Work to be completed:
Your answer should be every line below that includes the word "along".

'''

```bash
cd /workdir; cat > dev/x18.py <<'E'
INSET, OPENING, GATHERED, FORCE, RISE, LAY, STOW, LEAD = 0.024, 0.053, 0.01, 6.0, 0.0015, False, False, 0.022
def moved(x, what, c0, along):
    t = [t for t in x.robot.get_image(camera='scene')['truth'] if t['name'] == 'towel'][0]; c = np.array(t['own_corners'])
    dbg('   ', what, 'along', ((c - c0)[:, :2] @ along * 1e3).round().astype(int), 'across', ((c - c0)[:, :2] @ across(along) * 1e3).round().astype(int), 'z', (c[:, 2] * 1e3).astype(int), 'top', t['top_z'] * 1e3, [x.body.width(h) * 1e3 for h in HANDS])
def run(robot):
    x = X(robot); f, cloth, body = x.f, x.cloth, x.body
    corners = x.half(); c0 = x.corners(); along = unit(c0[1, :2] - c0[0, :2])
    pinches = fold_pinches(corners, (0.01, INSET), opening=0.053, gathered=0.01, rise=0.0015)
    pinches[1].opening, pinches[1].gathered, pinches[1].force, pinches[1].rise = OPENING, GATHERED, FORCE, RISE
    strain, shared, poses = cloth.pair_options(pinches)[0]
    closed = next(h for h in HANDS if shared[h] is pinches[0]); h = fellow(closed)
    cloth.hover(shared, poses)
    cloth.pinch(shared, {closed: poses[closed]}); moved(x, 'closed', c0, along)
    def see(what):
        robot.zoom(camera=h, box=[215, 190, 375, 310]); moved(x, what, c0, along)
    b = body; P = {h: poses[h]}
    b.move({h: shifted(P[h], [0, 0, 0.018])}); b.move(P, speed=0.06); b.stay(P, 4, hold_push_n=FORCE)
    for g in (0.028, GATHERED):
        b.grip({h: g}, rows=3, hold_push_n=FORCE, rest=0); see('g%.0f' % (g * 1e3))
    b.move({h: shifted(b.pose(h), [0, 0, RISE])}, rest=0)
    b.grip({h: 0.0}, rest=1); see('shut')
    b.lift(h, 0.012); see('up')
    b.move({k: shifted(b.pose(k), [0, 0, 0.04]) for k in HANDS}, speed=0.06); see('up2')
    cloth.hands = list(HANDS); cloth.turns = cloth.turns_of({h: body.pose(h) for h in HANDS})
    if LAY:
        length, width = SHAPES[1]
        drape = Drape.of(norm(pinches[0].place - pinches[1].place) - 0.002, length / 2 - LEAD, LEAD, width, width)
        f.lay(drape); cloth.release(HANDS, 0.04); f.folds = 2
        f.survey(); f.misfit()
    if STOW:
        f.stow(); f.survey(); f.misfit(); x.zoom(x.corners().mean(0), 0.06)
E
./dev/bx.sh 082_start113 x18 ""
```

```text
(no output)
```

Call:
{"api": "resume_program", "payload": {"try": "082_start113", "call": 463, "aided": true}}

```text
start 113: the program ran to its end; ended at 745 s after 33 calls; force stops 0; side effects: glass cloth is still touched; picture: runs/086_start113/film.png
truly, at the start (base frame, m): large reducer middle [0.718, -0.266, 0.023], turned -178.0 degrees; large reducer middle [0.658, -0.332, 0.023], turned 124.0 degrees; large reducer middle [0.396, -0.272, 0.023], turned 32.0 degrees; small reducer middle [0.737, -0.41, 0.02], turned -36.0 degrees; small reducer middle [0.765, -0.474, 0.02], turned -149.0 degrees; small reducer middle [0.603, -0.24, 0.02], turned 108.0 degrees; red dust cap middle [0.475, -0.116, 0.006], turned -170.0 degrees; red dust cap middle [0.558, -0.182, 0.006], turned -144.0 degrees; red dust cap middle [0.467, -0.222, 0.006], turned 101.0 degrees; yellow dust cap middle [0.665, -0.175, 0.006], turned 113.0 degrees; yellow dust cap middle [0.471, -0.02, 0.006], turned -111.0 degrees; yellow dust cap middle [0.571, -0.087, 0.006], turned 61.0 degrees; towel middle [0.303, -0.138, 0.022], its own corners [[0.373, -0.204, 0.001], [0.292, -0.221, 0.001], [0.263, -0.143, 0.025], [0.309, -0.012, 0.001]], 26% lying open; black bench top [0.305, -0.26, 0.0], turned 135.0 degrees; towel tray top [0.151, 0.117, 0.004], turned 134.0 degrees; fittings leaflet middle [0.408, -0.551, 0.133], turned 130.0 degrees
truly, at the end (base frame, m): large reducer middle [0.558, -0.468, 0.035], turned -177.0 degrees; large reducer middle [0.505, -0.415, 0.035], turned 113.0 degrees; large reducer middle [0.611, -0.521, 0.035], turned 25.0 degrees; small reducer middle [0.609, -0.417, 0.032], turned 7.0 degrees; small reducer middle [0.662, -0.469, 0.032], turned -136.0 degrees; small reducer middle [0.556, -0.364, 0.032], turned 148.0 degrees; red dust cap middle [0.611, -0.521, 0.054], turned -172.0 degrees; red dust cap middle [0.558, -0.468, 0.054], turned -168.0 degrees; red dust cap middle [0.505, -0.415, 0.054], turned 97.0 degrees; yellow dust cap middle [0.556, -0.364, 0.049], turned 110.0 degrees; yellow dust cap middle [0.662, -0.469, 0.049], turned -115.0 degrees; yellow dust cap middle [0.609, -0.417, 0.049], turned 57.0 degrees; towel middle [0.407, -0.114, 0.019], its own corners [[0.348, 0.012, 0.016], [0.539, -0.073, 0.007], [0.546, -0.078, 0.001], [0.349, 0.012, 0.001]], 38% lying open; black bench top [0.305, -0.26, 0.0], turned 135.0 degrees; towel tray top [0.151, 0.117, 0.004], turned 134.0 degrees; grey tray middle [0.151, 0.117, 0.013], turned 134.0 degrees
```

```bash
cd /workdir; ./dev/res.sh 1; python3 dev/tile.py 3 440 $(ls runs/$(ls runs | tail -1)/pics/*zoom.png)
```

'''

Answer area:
def moved(x, what, c0, along):
    dbg('   ', what, 'along', ((c - c0)[:, :2] @ along * 1e3).round().astype(int), 'across', ((c - c0)[:, :2] @ across(along) * 1e3).round().astype(int), 'z', (c[:, 2] * 1e3).astype(int), 'top', t['top_z'] * 1e3, [x.body.width(h) * 1e3 for h in HANDS])
    corners = x.half(); c0 = x.corners(); along = unit(c0[1, :2] - c0[0, :2])
    cloth.pinch(shared, {closed: poses[closed]}); moved(x, 'closed', c0, along)
        robot.zoom(camera=h, box=[215, 190, 375, 310]); moved(x, what, c0, along)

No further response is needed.